I experience my inner life verbally, not experiencing images as much as voices. I don't mean that I literally hear voices, but that my conscious self has a voice that constantly battles against my default inner voice. I experience a stream of thoughts that have been with me as long as I can remember. I suspect it's formed by my childhood experiences. It's a highly critical voice, and sometimes it sounds exactly like my parents: "Clean up the kitchen! Don't be lazy! Take out the trash!" It's taken me many years to understand that I don't need to listen to that voice in order to be worthy.
Something I've worked on in recent years is cultivating my own voice.
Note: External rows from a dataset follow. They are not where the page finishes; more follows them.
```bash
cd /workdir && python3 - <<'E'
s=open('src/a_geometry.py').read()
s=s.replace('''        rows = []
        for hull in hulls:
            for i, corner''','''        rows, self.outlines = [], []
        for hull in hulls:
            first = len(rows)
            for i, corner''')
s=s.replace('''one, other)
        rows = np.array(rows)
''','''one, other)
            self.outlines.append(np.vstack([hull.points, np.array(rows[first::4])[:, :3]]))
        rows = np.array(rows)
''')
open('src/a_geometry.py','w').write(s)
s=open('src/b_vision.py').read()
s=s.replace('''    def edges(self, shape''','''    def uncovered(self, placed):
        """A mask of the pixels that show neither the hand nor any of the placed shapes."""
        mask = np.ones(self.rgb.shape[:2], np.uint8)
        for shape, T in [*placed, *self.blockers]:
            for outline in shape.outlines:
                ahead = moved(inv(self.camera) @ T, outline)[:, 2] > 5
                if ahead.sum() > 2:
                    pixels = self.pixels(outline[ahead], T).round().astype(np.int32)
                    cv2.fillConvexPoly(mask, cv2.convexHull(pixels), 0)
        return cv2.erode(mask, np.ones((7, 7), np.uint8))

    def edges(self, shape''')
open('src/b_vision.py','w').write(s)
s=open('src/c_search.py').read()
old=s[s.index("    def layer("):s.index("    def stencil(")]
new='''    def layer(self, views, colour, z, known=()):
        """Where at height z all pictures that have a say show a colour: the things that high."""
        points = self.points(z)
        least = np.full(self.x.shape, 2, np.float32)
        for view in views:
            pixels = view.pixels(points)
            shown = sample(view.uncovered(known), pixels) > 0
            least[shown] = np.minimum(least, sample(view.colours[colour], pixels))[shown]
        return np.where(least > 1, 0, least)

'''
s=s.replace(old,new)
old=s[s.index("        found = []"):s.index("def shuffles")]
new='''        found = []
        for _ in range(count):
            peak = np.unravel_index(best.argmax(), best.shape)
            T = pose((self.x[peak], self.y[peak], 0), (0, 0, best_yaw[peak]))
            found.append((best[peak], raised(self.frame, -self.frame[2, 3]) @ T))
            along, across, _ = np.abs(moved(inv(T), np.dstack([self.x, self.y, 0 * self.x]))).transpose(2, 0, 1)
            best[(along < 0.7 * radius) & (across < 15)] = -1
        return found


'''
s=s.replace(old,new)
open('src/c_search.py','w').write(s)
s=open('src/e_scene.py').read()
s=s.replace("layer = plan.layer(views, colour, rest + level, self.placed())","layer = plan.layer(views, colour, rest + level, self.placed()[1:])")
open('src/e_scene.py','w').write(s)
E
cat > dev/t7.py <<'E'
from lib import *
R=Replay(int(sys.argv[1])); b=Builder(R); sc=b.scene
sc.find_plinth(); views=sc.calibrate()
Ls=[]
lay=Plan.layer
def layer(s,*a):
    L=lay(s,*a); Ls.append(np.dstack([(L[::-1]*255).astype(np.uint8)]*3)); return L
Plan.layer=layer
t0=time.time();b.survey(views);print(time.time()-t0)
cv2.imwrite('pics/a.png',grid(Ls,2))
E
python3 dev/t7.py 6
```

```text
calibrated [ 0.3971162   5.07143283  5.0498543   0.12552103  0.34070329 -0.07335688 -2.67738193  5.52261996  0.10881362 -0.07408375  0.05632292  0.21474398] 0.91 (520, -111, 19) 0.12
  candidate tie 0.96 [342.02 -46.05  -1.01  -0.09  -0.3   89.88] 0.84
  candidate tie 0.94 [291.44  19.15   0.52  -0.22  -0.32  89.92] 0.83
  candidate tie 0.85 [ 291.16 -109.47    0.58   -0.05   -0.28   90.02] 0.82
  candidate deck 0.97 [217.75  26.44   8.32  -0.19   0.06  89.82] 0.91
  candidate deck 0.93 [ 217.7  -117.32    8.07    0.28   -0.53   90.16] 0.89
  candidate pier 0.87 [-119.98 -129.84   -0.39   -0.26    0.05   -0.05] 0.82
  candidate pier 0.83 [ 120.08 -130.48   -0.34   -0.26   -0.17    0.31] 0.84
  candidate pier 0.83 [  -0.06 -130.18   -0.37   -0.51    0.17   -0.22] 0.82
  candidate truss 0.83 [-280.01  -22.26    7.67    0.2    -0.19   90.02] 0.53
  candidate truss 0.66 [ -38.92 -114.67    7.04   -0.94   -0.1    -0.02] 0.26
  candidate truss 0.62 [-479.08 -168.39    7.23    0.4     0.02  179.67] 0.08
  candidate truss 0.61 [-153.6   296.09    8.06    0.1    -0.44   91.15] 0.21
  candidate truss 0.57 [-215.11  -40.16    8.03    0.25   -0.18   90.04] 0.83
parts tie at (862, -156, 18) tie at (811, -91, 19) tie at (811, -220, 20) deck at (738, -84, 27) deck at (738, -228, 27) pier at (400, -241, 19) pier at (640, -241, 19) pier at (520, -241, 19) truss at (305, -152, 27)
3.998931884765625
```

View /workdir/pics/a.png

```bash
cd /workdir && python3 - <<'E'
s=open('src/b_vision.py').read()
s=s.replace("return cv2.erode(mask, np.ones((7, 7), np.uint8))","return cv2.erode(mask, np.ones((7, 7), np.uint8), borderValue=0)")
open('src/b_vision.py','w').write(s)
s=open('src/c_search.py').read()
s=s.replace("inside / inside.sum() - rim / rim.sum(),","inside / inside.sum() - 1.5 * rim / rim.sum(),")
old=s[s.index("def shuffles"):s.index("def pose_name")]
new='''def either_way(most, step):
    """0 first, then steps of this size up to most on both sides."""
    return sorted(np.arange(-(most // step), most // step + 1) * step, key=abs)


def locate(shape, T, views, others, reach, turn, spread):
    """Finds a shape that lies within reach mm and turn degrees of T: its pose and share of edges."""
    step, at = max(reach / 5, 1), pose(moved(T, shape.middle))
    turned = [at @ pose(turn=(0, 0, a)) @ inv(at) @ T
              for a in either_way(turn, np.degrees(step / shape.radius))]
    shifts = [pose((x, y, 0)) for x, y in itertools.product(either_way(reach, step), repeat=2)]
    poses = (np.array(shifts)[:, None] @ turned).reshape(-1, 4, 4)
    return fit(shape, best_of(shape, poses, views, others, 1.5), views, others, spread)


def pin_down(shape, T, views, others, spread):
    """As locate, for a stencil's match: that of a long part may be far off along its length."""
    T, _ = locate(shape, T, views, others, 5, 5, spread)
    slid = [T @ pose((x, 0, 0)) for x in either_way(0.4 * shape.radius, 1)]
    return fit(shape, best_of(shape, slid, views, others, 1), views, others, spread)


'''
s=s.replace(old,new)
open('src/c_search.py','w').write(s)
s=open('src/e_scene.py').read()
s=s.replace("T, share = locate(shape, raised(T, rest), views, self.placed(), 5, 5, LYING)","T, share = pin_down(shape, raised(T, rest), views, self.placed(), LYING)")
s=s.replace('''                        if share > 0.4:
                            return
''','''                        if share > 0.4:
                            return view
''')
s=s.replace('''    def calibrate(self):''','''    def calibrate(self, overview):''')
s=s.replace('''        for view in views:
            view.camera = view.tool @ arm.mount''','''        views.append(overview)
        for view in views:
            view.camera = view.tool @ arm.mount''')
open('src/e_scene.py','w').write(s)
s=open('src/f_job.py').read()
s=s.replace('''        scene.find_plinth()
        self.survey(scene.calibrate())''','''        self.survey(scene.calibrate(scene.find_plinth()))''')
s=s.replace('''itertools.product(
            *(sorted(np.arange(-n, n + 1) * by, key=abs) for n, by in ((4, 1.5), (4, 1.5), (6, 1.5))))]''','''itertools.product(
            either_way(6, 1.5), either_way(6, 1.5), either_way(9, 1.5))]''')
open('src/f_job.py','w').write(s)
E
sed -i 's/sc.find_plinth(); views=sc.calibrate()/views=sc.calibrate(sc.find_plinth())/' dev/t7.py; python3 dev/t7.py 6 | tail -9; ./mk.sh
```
It requires pushing back against that default voice in my mind and replacing it with a narrative and drive of my own choosing. Sometimes I achieve victory over it, and can say "Enough." Sometimes I let it get the best of me, and I do and say things beyond my capacity for fear of being unloved or unappreciated.
It's a real challenge, being of two minds. Both voices are a part of me, but I also believe I can slowly change the narrative through strategic rejection of falsehoods or negativity in that inner dialog. There's tremendous value in recognizing that even though the voice is always there, it isn't always correct and I don't always need to believe what it says.
I believe we all have our own voices that need to be cultivated. I have a clear sense in my mind now of the sort of person I want to be: caring, kind, energetic, outgoing. I need to balance myself as I try to win the emotional tug-of-war and make progress moving forward. I'm a big believer in the power of self-knowledge. I need to know my limitations and where I have room to grow. As I've gotten a bit older, I've gotten more comfortable with the fact that I'm a work in progress and will always be so. But as I've toiled with self-analysis and careful work, I can look back and see that I've come a long way. I feel like my positive voice is getting stronger, and the old voice has fewer critical things to say. That's progress. And though it's not perfect, for now that's enough for me.
John C.
A Moodscope Member.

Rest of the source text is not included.